Прозвища двоих младших напрашивались сами собой и объяснялись их врожденными дефектами. Луи-Мари сначала звали просто Дурачком, потому что он и был слабоумным, позднее же он получил другое прозвище: Луизон-Перезвон. У него был тоненький, лепечущий голосок, безмятежный взгляд, он смешно размахивал ручками и мог по любому пустяку то закатиться пронзительным смехом, то залиться горькими слезами. Когда же он стал подростком, у него появилась странная, оставшаяся на всю жизнь мания. Он вообразил, что он девочка и никогда не станет мужчиной. Щуплое, хрупкое тельце, тонкий голосок, взбалмошный вид, беспричинный смех, слезы, гибкая, танцующая походка — все это делало его блажь вполне правдоподобной. Он же совершенно серьезно относил себя к женскому полу. И говорил о себе не иначе как в третьем лице женского рода — «она». Любил наряжаться в старые юбки и платки, отпустил длинные волосы и завязывал их узлом или заплетал в косу.
Он помогал матери по хозяйству, делая все понемножку и ничего толком.
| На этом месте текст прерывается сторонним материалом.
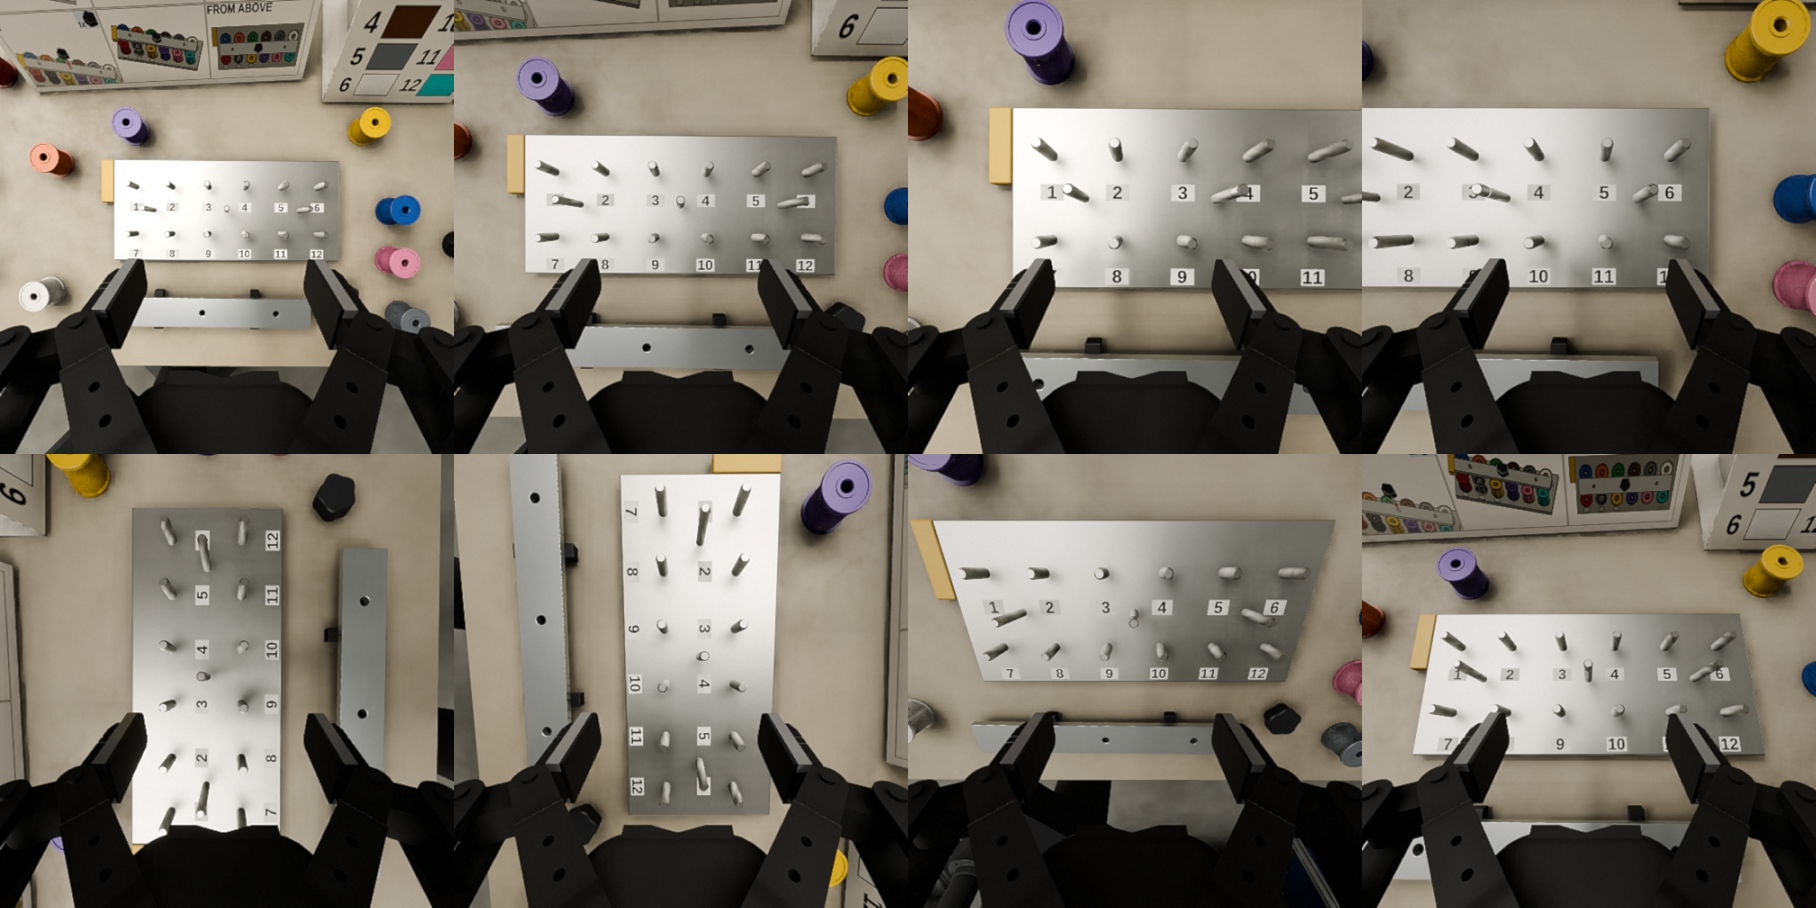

Впрочем, у него было три любимых занятия: мести — и если у него не отнять веник, он подметал бы все на свете, включая лес, реку и небеса, — прислуживать матери, на которую он всегда глядел с восхищением, и звонить в колокола на колокольне. Но поскольку он не мог ходить в деревню каждый день, то развесил большие и маленькие колокола на ветках вяза за домом и трижды в день отбивал свой благовест. Колокола звонили вразнобой, а он счастливо смеялся.